I actually rather like this design, but think it needs to be done in a more sophisticated colourway to work. Doing it in these candied, little girl-ish colours makes it look a little too home ec project. And we have the tilted back pose again, which may mean the fit is less sleek than it appears here.





I am trying to figure out how they got the solid and translucent stripes in this piece. My best guess is the solid stripes are knitted with two strands of yarn. It's a clever effect, though it isn't very practical for streetwear and the baggy fit's not going to be too flattering. It would make a decent coverup for the beach, though.





This is one of those patterns I end up peering at trying to figure out exactly what's going on. This appears to be a sweater pattern that happens to be worn with a crocheted skirt, not a dress pattern or two-piece pattern as I thought at first glance. But I like it. The colour blocking effect is well-done, the overall effect is crisp and striking, and this is a sweater a woman can wear with jeans or shorts or a skirt all summer long and that will look good on almost every woman.





Quite like this cardigan. It's simple enough to go with a lot of other things, yet pretty enough to be distinctive. The fit does look a little baggy, but that's easily remedied.





Knitter's Magazine put this look on the cover of this issue, and I don't know why as there's nothing special about it at all and they do have much better designs in this issue. Totally basic top that I don't quite know why designers bother to produce anymore, since there are so many identical patterns out there already.





This one just isn't working. The front pieces actually do match up but the design makes them look as though they don't. The edgings look rough. The resulting look is just kind of odd, and I don't know what on earth a woman could wear this with but a plain white top and purple or green skirt or pants or maybe jeans. If you want a vest with a shawl collar (the collar does sit so well), I'd recommend making this in one colour or in a beautiful variegated yarn, with different edgings and buttons all the way down the front.





Very nice classic man's cardigan that many men would be happy to wear.





Oh dear. This style of cardigan can be an elegantly relaxed look done right and on a woman it suits, but it's not a good idea to render it in novelty yarns, or even hand-dyed yarns, which just cheapens the look, especially when the yarns chosen don't work together.





This tiered skirt would have been a cute look if the top two tiers weren't done in that very loose gauge. I mean, what did the knitter use to make them, her fingers? They just look like a mistake.
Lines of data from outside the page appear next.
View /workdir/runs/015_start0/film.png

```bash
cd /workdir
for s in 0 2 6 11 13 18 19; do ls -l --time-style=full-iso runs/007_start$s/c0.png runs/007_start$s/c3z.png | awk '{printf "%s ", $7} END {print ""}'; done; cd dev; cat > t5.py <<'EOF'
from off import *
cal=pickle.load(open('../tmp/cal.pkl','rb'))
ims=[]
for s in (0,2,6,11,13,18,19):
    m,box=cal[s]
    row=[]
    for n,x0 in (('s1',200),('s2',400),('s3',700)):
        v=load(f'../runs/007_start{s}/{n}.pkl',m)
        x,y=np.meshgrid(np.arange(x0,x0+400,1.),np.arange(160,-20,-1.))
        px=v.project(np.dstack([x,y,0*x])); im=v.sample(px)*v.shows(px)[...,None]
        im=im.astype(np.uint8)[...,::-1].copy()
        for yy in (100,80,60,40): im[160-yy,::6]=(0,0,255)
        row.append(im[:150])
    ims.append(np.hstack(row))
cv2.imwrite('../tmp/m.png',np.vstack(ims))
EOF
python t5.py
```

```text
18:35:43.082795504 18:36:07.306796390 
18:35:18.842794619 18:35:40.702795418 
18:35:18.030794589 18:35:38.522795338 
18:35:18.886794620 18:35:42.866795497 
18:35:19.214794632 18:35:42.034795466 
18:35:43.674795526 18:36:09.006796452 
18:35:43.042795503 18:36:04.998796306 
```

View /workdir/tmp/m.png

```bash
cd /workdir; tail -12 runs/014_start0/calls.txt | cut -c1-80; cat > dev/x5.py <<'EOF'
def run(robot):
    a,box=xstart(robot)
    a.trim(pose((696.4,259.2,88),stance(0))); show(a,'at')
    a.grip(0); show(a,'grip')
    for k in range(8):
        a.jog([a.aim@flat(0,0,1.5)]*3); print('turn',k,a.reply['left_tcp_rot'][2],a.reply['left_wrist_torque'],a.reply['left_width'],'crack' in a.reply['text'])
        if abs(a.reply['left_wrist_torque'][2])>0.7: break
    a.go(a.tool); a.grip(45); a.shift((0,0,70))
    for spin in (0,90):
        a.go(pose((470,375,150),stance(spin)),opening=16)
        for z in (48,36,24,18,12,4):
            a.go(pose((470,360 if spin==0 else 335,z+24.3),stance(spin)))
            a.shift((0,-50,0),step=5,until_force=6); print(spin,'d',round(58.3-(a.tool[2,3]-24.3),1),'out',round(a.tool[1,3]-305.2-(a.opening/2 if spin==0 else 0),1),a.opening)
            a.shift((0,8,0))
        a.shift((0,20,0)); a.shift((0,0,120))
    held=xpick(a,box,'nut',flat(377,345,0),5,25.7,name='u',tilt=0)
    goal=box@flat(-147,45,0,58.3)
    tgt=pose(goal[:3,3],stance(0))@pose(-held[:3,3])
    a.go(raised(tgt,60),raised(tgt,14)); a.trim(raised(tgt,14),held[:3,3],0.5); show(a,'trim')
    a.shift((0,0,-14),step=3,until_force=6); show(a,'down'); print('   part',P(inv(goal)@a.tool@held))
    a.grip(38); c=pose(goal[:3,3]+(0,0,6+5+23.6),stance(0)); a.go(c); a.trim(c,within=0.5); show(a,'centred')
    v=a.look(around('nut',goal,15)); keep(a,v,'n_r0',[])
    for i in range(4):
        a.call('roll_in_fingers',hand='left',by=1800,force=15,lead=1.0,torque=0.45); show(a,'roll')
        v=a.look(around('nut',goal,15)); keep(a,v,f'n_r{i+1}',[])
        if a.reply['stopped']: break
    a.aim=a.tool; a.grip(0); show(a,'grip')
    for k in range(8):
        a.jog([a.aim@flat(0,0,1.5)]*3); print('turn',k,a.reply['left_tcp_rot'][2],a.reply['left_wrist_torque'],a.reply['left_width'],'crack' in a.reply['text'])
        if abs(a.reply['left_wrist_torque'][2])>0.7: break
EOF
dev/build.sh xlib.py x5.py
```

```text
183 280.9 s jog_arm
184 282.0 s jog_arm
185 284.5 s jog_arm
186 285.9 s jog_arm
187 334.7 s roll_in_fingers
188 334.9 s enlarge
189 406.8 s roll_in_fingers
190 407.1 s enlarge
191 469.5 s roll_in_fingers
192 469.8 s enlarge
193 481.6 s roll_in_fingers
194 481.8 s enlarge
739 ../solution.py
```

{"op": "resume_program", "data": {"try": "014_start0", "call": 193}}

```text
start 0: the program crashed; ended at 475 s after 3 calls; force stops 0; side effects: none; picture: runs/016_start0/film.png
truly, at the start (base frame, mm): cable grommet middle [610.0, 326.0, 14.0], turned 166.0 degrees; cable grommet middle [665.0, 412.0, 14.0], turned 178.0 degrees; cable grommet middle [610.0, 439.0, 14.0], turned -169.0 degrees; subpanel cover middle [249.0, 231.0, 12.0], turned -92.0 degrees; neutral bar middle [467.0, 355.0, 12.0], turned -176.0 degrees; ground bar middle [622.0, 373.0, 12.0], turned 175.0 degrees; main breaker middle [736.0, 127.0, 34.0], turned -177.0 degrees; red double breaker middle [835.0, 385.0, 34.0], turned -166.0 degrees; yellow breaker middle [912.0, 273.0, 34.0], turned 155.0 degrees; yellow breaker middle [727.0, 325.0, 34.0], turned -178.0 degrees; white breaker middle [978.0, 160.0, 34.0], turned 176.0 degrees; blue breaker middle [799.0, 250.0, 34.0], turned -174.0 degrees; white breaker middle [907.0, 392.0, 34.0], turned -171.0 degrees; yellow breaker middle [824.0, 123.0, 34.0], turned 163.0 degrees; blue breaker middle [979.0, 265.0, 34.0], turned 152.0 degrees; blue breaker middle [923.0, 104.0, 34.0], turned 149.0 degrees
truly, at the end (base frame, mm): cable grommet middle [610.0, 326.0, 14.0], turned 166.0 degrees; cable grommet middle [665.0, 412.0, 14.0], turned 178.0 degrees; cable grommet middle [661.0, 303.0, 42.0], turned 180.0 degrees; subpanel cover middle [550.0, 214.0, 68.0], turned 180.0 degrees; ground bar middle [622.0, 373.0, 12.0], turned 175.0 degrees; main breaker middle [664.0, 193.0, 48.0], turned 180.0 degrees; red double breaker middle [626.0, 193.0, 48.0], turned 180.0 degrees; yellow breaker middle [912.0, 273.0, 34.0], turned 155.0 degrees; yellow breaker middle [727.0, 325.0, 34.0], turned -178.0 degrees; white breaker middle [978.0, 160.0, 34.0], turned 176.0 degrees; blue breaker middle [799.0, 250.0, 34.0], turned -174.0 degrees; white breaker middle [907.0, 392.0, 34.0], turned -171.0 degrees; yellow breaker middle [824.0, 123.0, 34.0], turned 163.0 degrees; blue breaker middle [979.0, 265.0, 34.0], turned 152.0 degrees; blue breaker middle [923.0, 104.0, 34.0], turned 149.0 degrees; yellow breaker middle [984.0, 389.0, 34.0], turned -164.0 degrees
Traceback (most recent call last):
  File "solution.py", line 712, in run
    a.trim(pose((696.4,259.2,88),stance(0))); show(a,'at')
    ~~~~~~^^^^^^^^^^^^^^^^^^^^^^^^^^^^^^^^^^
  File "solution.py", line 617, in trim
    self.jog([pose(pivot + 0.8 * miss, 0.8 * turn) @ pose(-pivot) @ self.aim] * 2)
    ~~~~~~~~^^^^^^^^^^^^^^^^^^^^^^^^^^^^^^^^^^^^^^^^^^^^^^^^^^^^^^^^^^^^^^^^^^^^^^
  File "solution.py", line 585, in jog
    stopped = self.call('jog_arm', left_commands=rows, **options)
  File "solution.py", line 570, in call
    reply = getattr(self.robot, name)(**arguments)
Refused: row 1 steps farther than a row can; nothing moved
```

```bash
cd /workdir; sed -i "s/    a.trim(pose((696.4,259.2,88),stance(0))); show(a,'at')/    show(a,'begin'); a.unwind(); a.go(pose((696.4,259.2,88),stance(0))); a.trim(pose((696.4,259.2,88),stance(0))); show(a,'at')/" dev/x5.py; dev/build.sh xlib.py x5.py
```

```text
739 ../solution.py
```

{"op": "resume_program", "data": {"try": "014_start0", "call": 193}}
I don't think I know many, if any, men who would like and wear this look. Or any women for that matter. I know menswear is damn boring, but trying too hard to reinvent the wheel is not the answer. There are good points to this design, such as the check stitched front edging, but the stripes and colour blocking is overdone and the purple and orange colourway isn't going to fly with too many men. Simplify the colour blocking, work on the colour scheme and use a more basic button and you might have something that would suit significantly more men.




An entrelac pattern geometric-cut spencer. I can't help finding it kind of fun, but that's probably the fact that I like the yarn used. When I imagine this in a colourway I don't like, I have to admit my review of it is perfectly savage. Hardly any women will look good in this piece, and it won't look right with many outfits other than say, a very simple jersey dress with no horizontal seamlines.





Classic boy's cardigan.





Quite like this child's cardigan. The shape is good, the crocheted edgings make it look polished, and the colours used make it look fresh and playful.





I don't dislike this top, but it does look like it needs a little something. The middy collar and the texture are nice touches, but I'd take the look steps farther, probably by doing the collar in a contrasting colour and adding a belt-like detailing or some edging in the contrast colour to pull the design together.